New threats, risks and technologies are converging with the proliferation of conflicts and the rise of new actors, practices and tools on the international stage. At such a time of radical uncertainty, diplomacy, policy-making and negotiation are urgently jointly needed to respond to current and emerging challenges such as hybrid warfare, synthetic biology, migration and biodiversity loss. Digital technologies are leading to a new virtual domain of warfare, while autonomous weapons, augmented reality and artificial intelligence raise unprecedented questions for negotiation and policy-making for private and public actors.
Similarly, today more than ever, geopolitics is not limited to diplomats.
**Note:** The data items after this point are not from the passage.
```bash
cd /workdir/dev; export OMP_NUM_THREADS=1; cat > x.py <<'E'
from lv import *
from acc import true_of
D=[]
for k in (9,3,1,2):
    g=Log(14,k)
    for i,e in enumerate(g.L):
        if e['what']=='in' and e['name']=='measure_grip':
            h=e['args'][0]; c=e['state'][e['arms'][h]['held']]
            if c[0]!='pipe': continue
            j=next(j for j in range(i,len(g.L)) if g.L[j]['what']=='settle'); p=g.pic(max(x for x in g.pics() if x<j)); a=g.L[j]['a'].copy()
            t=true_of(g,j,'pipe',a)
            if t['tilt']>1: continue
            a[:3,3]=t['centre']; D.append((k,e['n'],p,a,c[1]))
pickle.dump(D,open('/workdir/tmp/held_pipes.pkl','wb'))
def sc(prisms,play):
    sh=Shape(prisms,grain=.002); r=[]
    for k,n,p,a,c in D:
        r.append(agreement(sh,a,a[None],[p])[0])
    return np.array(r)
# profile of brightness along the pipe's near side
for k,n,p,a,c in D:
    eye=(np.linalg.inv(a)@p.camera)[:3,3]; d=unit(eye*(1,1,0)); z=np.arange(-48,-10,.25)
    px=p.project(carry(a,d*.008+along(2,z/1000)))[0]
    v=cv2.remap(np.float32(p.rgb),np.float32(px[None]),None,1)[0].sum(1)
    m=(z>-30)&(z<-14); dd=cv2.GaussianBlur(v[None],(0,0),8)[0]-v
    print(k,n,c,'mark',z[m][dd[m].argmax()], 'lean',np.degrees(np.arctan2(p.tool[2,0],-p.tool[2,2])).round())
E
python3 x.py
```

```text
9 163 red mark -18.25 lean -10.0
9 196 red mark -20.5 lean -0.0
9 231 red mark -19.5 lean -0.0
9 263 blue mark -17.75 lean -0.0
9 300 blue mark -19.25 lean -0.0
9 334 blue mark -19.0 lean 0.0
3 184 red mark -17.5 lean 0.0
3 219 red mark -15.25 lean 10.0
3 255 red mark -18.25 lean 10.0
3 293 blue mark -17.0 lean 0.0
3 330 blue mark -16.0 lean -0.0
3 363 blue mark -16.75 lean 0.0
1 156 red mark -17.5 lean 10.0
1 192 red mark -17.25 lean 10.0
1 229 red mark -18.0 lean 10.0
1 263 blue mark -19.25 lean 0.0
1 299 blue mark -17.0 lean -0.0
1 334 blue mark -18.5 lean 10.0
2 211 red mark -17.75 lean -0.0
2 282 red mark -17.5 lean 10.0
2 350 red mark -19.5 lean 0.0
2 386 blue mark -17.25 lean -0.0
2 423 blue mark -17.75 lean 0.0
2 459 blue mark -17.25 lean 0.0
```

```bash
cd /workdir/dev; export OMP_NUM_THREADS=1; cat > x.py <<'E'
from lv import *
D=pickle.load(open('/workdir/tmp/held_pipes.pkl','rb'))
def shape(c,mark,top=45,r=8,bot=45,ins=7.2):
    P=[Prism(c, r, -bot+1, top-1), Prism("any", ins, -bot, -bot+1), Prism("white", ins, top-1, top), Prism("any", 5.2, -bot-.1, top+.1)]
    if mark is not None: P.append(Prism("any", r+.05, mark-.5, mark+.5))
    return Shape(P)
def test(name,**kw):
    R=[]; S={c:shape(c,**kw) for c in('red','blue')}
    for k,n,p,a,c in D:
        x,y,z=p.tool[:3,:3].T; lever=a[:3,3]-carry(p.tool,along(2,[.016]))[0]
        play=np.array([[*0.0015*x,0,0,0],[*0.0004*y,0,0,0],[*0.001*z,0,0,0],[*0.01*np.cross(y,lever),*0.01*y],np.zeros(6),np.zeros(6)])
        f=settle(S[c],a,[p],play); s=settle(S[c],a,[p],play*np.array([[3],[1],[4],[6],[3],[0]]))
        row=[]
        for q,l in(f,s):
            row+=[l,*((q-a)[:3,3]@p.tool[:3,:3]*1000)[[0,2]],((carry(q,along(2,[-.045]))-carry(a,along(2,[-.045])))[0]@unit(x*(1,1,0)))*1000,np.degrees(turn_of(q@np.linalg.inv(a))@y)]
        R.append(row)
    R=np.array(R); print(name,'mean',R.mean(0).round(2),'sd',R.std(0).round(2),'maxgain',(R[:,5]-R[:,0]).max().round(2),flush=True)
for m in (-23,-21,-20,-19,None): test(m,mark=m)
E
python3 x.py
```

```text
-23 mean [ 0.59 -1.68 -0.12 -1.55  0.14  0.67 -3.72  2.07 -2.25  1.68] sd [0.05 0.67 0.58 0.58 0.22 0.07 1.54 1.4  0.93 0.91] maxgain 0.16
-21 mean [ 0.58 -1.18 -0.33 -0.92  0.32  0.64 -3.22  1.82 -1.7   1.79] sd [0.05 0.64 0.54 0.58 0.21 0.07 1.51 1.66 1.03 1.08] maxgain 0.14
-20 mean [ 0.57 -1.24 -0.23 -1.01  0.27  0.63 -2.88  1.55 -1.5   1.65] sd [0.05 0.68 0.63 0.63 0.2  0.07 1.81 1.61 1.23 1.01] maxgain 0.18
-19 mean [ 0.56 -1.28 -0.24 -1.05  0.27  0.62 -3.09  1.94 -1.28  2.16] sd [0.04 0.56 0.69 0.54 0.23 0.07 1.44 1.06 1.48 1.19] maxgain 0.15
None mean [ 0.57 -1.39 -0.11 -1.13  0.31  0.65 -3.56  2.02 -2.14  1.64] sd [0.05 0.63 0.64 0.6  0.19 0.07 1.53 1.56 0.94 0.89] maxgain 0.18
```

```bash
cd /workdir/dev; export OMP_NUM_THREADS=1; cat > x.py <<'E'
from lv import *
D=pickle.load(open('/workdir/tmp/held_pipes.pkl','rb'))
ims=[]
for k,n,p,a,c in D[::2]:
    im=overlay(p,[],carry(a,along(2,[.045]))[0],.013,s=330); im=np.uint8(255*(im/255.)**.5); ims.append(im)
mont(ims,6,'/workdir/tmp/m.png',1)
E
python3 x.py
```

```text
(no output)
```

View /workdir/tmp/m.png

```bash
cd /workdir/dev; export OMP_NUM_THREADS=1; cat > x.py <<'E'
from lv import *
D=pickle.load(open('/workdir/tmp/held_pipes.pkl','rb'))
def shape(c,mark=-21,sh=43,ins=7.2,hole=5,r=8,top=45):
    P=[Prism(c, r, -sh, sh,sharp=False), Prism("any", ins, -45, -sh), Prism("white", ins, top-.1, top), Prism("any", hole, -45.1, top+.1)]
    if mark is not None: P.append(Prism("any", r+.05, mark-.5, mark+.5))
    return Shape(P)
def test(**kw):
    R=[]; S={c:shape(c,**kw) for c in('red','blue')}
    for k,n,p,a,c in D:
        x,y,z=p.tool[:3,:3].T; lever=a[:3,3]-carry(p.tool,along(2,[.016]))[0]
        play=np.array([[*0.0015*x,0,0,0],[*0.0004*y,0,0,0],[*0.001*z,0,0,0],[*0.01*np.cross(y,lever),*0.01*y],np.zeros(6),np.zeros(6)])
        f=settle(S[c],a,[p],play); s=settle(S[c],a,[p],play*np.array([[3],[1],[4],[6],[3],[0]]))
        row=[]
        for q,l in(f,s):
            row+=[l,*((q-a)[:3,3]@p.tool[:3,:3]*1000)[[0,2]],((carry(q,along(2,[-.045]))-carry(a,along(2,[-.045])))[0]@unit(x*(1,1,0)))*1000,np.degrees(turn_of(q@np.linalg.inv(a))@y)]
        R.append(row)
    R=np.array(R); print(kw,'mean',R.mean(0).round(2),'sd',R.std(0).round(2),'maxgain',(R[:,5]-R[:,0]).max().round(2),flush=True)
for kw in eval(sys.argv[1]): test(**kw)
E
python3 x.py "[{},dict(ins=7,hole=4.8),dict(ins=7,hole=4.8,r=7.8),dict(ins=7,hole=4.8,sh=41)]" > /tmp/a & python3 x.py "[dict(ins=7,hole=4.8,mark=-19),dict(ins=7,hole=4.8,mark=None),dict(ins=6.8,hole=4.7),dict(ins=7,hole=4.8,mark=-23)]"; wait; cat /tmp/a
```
Business leaders, civil society and non-profit professionals urgently need new ways to think and read the world and new practices and tools to influence and govern it. Anticipation is becoming a critical skill for professionals and organisations to adapt to this rapidly-changing world.
Building on the sixteen editions of the INP, this new, fully-revamped programme sits at the nexus of the three key roles on the international stage, in particular from the perspective of anticipation: participants strengthen their diplomacy, negotiation and policy skills through an applied learning approach with real-world case studies, foresight projects, publications, negotiation simulations and networking.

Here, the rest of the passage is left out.